構音障害は、脳の中で口や舌の運動を支配する部分の障害を起こしたとき、文字どおり「音を構成することが障害されて」ろれつが回らなくなる状態です。したがって、ゆっくりしゃべれば言葉を話すことができるようになります。
一方、失語症は言葉を記憶している脳の部分の障害なので、話そうとしても(まるで外国語をしゃべるときのように)言葉が出ない「運動性失語」と、字や文章を見ても読めない「感覚性失語症」という状態になり、言葉を用いた意思の疎通ができなくなります。通常、人にはそれぞれ優位脳半球というのがあって、右利きの人の約80%は左大脳半球が、左利きの人の約50%が右大脳半球が優位であるといわれています。言語の中枢は優位脳半球の側頭葉にあるので、ここが障害されると失語症を起こしてしまうのです。
 構音障害の場合はゆっくり話せばどうにかわかりますが、失語症の場合には「あ~」とか「う~」とかいうだけなので、痴呆の人と間違われることがあります。しかし、身振りを使ったりこちらの言うことに頷いたりしてもらって、対話することは可能なので、注意深く観察することが大切です。

4)視野障害
  眼球はカメラのような仕組みになっており、レンズに相当する水晶体から光が入って逆転し、逆さまになった像が網膜に写ります。つまり右眼も左眼もそれぞれカメラのように世の中を逆さまに見ているのです。皆さんが片目をつむっても、鼻で陰になるところまでは、世の中の右も左も見えていますね。眼球の後ろにある視神経は左右が途中で半分交差し、交差した後の神経の経路は、右は左半分の像を、左は右半分の像を脳の後頭葉へ送ります。したがって、右の脳は世の中の左側だけを、左の脳は世の中の右側だけを見ているわけです。脳の後頭葉の障害では、右眼で見ても左眼で見ても世の中の半分が見えない状態になります。これを右(左)同名半盲と呼びます。

5)その他
  小脳は主に体のバランスをとる平衡機能をつかさどっているので、小脳が障害されると、ふらふらしたりめまいがしたり、気持ちが悪くなって嘔吐したりします。

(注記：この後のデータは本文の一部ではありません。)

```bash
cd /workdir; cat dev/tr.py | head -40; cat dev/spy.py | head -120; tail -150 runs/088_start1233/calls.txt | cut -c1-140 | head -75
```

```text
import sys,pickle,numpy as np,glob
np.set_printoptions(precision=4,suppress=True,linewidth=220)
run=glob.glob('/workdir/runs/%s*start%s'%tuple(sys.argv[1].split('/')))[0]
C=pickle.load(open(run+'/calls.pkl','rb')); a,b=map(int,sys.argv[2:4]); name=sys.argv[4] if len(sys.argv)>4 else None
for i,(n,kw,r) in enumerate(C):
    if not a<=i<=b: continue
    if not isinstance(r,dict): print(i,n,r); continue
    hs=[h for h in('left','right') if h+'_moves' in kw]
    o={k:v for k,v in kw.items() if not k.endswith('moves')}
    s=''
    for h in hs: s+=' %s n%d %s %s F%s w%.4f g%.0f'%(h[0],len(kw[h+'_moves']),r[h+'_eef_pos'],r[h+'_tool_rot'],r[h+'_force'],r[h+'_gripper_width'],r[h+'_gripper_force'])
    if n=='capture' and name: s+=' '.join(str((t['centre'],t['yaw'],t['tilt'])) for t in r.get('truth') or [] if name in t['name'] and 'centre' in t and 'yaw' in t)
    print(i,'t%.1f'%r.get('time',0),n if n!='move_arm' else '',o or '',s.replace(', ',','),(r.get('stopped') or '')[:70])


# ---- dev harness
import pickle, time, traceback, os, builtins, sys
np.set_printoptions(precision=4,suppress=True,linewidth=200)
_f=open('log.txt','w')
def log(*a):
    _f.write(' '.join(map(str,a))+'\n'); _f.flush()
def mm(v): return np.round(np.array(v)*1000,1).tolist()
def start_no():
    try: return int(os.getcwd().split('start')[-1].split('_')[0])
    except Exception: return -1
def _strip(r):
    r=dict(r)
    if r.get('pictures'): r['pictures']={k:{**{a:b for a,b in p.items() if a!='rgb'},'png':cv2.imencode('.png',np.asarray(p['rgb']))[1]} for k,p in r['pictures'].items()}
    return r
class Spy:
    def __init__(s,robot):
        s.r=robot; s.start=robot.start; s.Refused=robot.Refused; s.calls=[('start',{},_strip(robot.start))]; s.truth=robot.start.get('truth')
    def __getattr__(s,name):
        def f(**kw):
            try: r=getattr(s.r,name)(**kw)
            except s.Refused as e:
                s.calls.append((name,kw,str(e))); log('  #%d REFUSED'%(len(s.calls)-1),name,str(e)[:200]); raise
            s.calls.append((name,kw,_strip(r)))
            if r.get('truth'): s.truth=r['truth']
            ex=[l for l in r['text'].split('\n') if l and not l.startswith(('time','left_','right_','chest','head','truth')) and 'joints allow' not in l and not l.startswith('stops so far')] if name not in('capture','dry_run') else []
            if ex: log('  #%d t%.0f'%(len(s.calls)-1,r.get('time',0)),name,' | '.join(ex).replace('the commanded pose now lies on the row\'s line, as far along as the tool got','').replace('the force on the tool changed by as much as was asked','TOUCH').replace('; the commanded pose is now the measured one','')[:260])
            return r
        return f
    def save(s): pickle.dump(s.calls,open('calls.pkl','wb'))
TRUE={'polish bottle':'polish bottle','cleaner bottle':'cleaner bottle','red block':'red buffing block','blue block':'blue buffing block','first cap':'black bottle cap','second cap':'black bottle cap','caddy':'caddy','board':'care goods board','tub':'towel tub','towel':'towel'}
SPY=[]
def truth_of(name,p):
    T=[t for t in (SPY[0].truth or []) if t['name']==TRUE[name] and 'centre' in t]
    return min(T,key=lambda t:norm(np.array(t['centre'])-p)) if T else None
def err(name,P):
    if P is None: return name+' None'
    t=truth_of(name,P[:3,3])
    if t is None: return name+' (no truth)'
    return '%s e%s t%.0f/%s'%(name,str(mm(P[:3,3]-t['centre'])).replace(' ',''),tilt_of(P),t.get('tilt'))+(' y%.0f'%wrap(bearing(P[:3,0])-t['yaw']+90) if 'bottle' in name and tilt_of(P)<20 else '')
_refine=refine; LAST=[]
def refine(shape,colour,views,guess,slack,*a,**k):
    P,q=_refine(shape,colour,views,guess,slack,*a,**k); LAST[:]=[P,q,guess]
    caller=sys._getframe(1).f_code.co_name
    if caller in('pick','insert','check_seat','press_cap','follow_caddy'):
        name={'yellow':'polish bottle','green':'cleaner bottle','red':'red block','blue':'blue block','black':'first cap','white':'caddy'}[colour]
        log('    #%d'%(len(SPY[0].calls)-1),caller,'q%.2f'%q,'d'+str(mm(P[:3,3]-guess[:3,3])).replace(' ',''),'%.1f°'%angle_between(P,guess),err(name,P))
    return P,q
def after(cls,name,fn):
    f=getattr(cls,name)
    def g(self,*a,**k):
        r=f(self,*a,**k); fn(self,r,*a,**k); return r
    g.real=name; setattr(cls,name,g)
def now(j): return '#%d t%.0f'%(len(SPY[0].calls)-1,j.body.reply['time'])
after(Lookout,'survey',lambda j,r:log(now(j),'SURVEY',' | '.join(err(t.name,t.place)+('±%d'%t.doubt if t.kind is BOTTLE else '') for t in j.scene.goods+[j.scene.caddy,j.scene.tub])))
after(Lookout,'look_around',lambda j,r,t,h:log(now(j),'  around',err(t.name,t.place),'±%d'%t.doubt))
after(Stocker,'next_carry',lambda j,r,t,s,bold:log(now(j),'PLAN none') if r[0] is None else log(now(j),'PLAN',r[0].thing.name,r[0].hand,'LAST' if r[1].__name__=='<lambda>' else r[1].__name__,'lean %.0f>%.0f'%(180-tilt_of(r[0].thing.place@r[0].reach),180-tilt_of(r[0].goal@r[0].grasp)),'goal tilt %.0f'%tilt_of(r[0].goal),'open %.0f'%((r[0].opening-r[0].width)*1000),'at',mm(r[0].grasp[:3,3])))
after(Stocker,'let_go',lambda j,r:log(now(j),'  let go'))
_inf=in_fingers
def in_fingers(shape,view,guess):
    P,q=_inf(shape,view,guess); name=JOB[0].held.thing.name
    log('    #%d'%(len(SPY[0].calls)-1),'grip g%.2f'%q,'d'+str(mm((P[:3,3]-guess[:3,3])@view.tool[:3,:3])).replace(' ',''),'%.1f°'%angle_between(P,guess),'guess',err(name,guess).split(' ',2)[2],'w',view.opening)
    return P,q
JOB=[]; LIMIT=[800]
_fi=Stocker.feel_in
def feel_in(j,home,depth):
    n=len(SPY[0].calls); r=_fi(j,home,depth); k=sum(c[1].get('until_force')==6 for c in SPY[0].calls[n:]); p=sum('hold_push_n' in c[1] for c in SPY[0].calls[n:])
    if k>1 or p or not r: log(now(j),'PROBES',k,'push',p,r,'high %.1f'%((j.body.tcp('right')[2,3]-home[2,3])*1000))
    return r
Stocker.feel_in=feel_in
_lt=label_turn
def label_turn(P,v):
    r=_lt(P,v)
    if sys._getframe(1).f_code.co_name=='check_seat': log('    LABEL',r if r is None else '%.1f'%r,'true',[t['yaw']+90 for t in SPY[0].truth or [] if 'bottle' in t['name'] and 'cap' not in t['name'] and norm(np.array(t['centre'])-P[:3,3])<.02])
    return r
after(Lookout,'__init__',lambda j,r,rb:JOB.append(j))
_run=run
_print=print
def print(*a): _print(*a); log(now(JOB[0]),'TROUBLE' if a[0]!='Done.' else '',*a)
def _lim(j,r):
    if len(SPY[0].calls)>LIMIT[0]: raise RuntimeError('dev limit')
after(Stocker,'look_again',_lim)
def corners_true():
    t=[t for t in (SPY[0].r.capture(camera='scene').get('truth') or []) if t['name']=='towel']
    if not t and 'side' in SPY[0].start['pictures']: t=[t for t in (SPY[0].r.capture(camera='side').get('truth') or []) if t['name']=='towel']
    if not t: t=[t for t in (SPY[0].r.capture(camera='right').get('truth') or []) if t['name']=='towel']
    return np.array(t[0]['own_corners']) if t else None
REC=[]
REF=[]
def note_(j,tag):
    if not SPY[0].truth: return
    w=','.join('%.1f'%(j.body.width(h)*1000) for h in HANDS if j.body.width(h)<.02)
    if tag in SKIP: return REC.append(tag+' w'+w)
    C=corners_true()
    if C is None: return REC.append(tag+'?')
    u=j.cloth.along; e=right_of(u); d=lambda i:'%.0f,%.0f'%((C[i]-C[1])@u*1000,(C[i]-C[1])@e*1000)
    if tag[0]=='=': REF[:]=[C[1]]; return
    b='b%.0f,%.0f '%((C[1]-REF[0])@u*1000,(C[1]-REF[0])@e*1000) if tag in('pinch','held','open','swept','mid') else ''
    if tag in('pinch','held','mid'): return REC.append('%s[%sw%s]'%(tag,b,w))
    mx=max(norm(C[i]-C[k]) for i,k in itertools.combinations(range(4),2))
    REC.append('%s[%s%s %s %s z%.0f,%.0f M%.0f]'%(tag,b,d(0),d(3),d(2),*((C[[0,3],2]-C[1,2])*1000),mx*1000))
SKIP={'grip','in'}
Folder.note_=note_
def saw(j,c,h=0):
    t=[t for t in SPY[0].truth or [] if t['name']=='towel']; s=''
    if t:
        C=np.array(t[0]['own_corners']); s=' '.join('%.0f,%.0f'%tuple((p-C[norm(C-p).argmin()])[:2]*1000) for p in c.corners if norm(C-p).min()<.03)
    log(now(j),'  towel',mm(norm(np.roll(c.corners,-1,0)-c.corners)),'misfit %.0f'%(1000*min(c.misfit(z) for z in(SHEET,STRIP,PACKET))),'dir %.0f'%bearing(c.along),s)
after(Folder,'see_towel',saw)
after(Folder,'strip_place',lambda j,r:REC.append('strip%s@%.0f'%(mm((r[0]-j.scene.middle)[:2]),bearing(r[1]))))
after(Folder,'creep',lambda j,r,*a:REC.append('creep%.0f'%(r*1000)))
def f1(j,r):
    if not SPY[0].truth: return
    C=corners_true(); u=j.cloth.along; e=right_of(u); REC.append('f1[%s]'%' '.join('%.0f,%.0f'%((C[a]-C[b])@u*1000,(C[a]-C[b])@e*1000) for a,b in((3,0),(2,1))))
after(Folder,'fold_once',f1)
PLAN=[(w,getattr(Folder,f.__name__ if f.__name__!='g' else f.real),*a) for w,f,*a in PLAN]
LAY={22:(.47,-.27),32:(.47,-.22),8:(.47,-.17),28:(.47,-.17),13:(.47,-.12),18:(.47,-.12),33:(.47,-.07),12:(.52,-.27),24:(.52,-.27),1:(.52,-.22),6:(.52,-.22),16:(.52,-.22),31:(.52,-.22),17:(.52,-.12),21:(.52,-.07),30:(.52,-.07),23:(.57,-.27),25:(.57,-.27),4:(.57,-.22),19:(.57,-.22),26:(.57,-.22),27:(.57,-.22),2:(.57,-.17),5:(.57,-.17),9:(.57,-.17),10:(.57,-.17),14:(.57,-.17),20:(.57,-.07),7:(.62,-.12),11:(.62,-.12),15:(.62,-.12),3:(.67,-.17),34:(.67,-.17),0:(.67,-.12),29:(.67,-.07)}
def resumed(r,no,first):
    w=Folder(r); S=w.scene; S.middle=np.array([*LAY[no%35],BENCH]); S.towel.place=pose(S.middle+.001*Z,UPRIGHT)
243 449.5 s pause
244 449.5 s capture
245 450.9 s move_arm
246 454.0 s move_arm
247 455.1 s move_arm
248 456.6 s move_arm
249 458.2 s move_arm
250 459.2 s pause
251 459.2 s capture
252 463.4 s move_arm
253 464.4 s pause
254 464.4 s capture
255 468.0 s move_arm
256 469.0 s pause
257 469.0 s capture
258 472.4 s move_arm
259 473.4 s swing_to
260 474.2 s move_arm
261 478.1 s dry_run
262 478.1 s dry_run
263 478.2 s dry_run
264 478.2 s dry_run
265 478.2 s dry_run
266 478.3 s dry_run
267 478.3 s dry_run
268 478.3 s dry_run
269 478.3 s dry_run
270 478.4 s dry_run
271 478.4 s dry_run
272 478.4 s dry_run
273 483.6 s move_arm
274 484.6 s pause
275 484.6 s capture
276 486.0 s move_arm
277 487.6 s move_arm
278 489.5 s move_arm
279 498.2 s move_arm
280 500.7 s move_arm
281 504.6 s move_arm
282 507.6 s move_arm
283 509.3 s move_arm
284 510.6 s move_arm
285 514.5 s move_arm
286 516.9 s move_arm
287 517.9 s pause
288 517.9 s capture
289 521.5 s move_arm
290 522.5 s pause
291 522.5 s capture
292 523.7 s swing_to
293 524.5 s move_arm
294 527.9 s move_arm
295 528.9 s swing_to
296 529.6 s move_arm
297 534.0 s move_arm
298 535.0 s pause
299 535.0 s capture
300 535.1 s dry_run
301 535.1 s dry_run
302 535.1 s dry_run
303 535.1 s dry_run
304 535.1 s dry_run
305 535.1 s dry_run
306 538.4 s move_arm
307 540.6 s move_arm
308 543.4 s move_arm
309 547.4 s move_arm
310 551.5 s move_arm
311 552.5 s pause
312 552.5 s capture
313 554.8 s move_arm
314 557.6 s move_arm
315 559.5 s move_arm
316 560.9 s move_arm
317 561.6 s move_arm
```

 また、優位側の前頭葉は人が動物と異なる点、つまり理性・創造力・意志・人格といった高次の脳機能をつかさどるといわれ、ここが障害されると、人格の崩壊や意欲の欠如といった症状がみられます。
 その他、脳の機能が全体的に障害されると、記憶力・記銘力・見当識が欠落し、いわゆる痴呆の状態となります。日本人に多い痴呆は、脳血管障害(動脈硬化)によって脳の血流が足らなくなって脳機能が低下する「脳血管性痴呆」といわれるものです。最近、問題となっているアルツハイマー病は、原因不明で脳細胞自体が死んでいくもので、これまで欧米人に多いといわれていましたが、近年日本人にも増えており、生活習慣の変化などが誘因となっている可能性があります。